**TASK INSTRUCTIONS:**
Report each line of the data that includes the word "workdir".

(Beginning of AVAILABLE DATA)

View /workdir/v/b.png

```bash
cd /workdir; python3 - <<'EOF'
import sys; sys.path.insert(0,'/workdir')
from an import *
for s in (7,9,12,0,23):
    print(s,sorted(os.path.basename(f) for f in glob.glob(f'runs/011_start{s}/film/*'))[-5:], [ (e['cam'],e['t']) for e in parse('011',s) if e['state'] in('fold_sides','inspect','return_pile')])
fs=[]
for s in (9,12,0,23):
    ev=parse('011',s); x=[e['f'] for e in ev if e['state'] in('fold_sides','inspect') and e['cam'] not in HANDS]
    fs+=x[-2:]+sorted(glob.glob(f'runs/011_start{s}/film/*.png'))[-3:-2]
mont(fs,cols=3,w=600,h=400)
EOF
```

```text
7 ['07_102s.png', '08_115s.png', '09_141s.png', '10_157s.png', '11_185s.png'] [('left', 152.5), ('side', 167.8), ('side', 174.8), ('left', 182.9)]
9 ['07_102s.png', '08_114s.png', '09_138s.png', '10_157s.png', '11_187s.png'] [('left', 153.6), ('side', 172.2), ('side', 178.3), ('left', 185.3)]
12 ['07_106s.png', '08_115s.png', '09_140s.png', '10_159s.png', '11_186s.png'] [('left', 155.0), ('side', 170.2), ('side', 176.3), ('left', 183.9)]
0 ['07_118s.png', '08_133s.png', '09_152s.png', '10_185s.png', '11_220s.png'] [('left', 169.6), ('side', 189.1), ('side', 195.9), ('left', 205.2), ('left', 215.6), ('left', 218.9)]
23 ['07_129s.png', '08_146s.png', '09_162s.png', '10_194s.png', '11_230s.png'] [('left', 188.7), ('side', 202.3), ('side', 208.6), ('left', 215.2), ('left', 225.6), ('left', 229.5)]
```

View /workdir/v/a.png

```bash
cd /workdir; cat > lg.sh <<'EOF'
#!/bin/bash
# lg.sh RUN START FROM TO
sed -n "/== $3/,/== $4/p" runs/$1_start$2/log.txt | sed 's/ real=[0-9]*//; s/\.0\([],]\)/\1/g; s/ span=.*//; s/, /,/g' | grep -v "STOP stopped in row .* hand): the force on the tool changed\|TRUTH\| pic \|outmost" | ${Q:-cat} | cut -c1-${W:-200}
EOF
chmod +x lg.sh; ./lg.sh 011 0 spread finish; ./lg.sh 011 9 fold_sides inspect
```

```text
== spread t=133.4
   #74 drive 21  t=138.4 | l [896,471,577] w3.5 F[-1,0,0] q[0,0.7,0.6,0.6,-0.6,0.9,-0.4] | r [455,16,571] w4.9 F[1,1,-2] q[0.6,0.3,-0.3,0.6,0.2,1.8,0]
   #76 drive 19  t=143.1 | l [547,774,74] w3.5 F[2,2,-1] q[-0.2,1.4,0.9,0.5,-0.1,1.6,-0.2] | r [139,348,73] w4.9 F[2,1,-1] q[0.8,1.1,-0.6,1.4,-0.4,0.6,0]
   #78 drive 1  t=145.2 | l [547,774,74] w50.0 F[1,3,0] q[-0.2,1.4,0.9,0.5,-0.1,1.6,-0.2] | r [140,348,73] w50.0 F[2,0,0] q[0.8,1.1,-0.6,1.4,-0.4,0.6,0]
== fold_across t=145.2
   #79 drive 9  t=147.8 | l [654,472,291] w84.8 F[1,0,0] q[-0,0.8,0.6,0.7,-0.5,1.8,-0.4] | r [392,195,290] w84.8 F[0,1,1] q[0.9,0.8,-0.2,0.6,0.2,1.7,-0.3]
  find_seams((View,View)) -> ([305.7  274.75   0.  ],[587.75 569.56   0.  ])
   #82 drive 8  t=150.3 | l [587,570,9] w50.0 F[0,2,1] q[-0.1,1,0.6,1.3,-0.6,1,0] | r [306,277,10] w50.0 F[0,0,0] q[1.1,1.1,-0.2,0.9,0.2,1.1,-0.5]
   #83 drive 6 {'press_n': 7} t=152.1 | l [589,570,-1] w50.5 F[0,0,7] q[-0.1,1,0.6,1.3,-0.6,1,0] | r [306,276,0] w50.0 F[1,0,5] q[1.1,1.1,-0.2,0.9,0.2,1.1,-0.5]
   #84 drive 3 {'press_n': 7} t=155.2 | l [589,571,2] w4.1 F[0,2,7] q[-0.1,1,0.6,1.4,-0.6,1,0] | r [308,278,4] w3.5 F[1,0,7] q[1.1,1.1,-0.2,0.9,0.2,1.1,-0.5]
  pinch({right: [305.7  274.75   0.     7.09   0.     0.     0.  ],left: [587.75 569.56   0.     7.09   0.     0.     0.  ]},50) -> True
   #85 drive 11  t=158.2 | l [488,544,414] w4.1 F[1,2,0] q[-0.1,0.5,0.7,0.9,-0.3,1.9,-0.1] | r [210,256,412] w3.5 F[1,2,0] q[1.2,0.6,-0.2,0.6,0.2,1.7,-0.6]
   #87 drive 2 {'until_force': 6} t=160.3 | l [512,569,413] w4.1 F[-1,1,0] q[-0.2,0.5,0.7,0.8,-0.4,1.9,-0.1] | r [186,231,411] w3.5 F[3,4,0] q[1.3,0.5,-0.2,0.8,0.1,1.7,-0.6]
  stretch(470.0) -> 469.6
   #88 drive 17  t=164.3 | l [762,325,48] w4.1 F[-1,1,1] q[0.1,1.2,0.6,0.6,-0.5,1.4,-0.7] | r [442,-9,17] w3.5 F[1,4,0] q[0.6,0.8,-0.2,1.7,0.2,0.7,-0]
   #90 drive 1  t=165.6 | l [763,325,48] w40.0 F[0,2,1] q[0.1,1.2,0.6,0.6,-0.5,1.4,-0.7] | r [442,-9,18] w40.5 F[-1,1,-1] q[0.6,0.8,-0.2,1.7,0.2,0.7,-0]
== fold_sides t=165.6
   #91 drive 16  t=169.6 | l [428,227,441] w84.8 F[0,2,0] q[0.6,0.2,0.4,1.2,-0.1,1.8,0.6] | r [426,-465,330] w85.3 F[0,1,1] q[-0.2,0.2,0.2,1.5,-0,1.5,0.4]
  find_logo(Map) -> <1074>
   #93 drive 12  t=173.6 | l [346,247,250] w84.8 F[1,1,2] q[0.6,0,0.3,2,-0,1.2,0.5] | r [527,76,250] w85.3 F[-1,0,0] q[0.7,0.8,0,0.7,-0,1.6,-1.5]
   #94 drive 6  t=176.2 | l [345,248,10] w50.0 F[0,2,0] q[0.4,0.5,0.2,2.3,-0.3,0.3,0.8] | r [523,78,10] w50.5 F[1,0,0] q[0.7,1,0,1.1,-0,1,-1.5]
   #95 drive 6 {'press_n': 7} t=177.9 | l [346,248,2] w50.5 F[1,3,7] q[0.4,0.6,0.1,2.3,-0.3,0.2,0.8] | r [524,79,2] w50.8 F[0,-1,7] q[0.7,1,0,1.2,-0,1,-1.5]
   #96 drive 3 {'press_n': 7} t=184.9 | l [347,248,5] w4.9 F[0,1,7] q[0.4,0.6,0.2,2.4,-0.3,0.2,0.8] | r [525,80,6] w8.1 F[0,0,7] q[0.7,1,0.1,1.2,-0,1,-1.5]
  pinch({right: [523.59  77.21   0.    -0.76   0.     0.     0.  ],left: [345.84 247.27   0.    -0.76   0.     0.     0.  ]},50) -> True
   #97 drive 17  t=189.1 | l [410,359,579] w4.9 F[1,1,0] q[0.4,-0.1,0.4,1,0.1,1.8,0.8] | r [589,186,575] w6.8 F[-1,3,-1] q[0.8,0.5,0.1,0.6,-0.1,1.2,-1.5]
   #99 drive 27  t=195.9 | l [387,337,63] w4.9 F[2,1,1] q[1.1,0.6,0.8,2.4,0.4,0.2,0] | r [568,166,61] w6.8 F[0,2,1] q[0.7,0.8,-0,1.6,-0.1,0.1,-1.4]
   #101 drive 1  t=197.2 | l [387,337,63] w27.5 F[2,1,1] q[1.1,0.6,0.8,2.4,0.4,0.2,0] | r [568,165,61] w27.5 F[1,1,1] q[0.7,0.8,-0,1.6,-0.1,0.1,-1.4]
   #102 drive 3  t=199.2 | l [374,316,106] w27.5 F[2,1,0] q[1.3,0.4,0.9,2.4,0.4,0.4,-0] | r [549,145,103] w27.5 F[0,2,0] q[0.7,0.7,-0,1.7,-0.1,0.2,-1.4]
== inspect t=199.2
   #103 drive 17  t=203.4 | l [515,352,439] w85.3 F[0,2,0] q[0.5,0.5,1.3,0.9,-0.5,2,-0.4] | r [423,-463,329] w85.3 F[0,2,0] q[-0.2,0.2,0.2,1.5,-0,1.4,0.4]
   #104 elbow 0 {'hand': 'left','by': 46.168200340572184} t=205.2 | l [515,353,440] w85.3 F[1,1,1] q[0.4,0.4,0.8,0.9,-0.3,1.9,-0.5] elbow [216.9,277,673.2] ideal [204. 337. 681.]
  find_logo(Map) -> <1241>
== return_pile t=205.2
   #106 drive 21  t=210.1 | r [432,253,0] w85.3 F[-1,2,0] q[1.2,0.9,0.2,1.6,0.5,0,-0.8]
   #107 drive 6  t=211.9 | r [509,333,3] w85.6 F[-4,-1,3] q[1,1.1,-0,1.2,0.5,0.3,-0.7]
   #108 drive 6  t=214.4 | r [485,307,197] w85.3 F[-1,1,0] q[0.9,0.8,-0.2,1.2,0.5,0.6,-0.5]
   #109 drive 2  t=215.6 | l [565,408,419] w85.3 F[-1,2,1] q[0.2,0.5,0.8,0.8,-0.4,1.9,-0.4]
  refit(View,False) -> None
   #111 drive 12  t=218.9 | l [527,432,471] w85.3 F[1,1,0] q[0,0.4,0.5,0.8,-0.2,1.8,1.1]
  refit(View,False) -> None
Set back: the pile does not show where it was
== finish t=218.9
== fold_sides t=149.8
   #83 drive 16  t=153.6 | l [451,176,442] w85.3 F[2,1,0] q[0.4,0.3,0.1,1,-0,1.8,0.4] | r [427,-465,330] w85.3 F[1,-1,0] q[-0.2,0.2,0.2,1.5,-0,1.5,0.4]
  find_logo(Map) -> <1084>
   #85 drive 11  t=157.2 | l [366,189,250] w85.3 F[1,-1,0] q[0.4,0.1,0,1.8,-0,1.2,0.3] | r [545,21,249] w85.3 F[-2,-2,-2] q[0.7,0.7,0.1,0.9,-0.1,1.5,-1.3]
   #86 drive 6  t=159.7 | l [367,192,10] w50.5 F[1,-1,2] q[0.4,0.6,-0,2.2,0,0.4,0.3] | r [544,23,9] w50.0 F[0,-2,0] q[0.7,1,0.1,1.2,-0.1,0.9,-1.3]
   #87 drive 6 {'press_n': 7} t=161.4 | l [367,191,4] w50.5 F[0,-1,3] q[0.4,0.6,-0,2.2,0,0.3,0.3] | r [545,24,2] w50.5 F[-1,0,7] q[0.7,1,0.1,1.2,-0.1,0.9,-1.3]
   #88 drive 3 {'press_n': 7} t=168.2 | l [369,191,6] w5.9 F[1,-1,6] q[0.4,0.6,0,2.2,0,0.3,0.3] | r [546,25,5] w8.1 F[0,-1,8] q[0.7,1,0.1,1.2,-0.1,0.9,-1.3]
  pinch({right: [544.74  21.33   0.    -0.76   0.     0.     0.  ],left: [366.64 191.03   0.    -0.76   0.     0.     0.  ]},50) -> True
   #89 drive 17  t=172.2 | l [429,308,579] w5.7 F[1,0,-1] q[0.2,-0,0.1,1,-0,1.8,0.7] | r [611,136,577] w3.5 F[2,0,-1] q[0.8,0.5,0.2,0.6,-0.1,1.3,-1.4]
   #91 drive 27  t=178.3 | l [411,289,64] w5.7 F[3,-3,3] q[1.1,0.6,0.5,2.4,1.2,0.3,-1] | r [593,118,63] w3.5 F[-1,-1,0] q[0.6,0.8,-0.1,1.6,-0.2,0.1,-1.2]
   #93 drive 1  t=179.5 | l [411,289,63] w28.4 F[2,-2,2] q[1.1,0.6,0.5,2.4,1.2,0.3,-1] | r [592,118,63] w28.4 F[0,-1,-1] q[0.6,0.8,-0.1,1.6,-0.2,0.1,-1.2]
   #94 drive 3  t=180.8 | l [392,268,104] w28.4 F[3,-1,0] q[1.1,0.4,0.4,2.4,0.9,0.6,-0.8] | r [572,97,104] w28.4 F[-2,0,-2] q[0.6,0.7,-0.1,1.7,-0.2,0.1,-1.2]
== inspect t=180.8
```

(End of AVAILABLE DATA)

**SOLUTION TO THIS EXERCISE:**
View /workdir/v/b.png
cd /workdir; python3 - <<'EOF'
import sys; sys.path.insert(0,'/workdir')
View /workdir/v/a.png
cd /workdir; cat > lg.sh <<'EOF'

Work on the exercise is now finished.